Tightening her grip on her pistol, she kept her eyes on the falling Avalon.
She could still see Sasha’s sardonic smile, as she watched the Wyndgaart descend.
Tucking her arms to her side and angling downward, Keryn dived, intent on crashing headlong into the Avalon.
As she drew closer, Sasha’s body jerked violently, though the scornful smile never faded from her lips.
The center of her abdomen distended, rounding as though she were pregnant, before a spear tip burst through her skin.
Sasha slid down the shaft, smearing tip and haft with dark, red blood.
Though she was impaled, malicious laughter bubbled from her throat.
She moved her lips as if speaking, her words carried hauntingly on the wind, reaching Keryn’s ears like distant whispers.
“The only way to beat me is to kill me,” the disembodied voice whispered.
“The only way to beat me is to kill me.
The only way….”
Keryn pulled her pistol from her side, the muscles in her arms straining, as she struggled to aim at the martyred Avalon below.
Pulling Sasha into the sights, she squeezed the trigger.
Blue light leaped from the end of the barrel.
The contemptuous smile never left Sasha’s lips, even when the laser struck her chest.
Instead of paralyzing Sasha, it struck her like a rock hitting a window.
Her body cracked, sending fine, spider-webbed fractures across her torso and down her arms and legs.
A crack split her face and her ever-present smile in two.
Still, bubbling laughter mocked Keryn.
She fired again, and the second laser struck the same spot.
Sasha’s body shattered like glass, sending shards of the Avalon and the spear spiraling away toward the ocean.
With the laughter gone, all Keryn heard was the whipping of the wind and the thunderous waves.
Still falling, she saw the jutting rocks reaching from the waves like the teeth of a hungry monster.
Keryn plummeted toward the open maw of rock and saltwater, falling hopelessly to her death.
The fear that gripped her returned tenfold.
She’d been so focused on killing Sasha, she never considered the consequences when she leaped from the ledge.
As she passed the two-thirds mark of her fall, she realized how shortsighted she’d been.
Keryn threw out her arms, hoping to slow her descent.
Tears stung her eyes and burned in her chest, a mixture of fear and regret spilling down her cheeks and falling away behind her.
Through blurry vision, four lines coalesced, blocking her sight of the deadly rocks.
They thickened and formed sturdy, glowing fingers.
Following the fingers, she saw Iana’s disembodied face, smiling compassionately.
Beside her, Bellini appeared, and another hand materialized below her.
Other faces emerged, those of cadets she met and befriended during her training, their hands joining the first two.
Slowly, the fingers interlocked and crossed.
As they thinned, they left behind a gossamer net of softly glowing yellow light.
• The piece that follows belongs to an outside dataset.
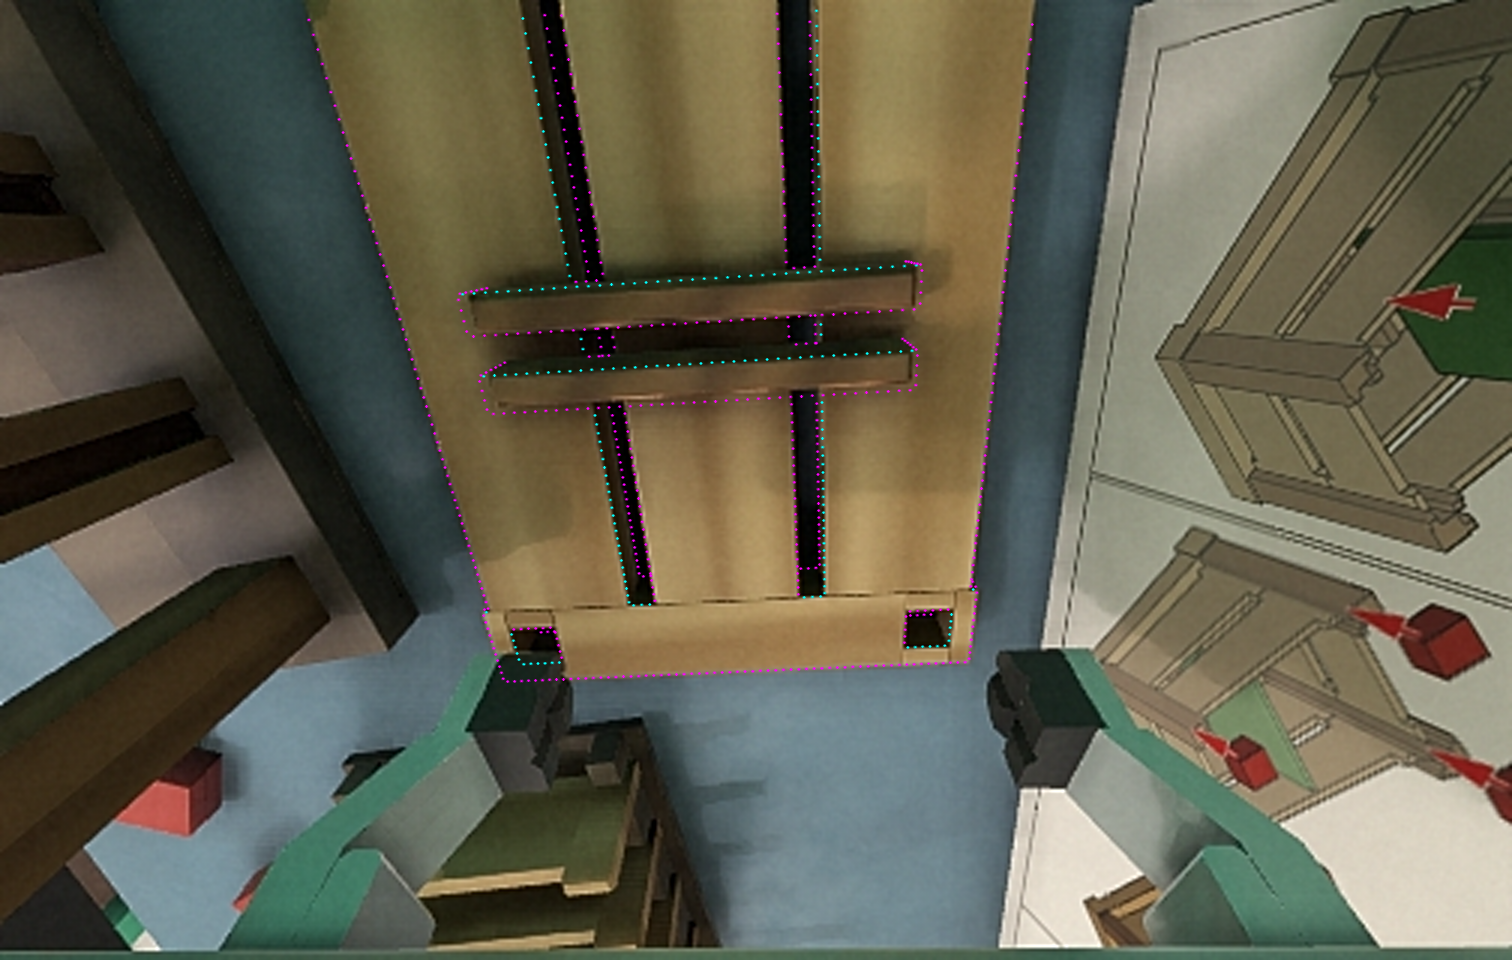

Keryn struck the net, and it collapsed around her.
Though she still fell, it felt as though she passed through water.
The net enveloped her, wrapping her in a secure cocoon.
Slowly, the net tightened, constricting her movements.
It became tighter and tighter, as she struggled to move, and, eventually, breathe.
What once appeared as a safety net became a prison.
Beyond the gossamer glow, the faces of her friends were replaced by the faces of Sasha and her cohorts.
The yellow net turned red and squeezed tighter.
When her diaphragm constricted, Keryn could no longer find the air to breathe.
Darkness crept into her vision, as spots of light danced before her eyes.
Keryn awoke with a start, her body bathed in sweat.
Sitting upright in bed, she found herself within the comforting darkness of her barracks room.
From the far side of the room, she heard the comforting Iana’s deep breathing.
Climbing from bed, Keryn stumbled to the bathroom, her body aching from phantom exertion.
She closed the door and turned on the light.
The reflection that stared back was clearly hers.
The doppelganger Voice was gone, replaced by the authentic Keryn.
Her disheveled hair was matted to the side of her head with sweat.
Remembering her dream, she absently rubbed her burned hand and looked at it.
Callused but unmarred skin met her gaze.
Wiping sweat from her brow, she struggled to remember the details of her nightmare.
Her body was drenched as if she just ran through the Academy’s burning halls.
Since she was awake, the nightmare was already fading, slipping through the recesses of her mind like sand through an hourglass.
Angrily, she turned off the light and walked blindly back to bed.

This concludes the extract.